Paying attention to your vitamin intake is essential to a healthy diet.
When it comes to getting the right nutrients, there are a lot of different ways to go about it.
The best way is to eat whole foods that are rich in the nutrients and vitamins you need, but it takes a lot of time and math to figure that out, and we are living in a world where we are all stretched for time as it is.
One of the easiest ways to give your body what it needs, is through vitamins, because if you know where you are deficient, you can just take a pill or two every day and solve the problem.

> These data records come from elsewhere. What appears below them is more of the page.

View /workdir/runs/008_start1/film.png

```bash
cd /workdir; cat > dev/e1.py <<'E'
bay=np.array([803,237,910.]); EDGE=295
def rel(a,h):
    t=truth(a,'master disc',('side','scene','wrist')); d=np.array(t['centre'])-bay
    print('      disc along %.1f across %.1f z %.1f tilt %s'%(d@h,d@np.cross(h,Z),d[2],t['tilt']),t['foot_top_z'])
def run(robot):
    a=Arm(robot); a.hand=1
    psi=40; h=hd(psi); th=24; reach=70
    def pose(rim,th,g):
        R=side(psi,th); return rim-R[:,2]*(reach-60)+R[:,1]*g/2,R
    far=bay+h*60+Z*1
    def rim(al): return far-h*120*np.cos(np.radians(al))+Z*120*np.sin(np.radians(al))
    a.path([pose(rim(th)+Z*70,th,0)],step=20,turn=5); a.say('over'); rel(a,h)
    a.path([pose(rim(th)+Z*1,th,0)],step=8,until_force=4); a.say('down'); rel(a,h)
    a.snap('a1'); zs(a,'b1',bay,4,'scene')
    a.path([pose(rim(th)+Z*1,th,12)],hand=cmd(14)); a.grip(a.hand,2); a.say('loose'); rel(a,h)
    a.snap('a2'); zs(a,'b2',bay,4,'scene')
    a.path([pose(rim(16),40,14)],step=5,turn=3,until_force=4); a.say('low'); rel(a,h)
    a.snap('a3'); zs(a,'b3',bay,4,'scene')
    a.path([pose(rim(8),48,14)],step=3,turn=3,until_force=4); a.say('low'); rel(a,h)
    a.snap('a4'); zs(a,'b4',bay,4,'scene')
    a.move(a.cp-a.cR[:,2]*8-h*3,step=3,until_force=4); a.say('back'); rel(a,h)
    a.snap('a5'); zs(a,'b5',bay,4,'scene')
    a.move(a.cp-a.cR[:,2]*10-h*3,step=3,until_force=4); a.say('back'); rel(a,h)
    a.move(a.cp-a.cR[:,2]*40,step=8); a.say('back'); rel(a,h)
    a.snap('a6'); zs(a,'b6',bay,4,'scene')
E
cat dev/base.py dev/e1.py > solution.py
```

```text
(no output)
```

]If you want to be super proactive about it, you can go to a doctor and get a full blood workup to find out exactly which nutrients you specifically need, but there is also a general set list of nutrients that everyone needs.
I am calling these vitalmins, and they can benefit you overall health no matter who you are.
Calcium- You have probably been told since birth how important calcium is to your bones, but they also keep your teeth strong and help with muscle function. Women should pay special attention to calcium because they are at higher risk for osteoporosis and bone density issues. Dairy, broccoli, and kale are three great ways to get these nutrients but supplements work as well.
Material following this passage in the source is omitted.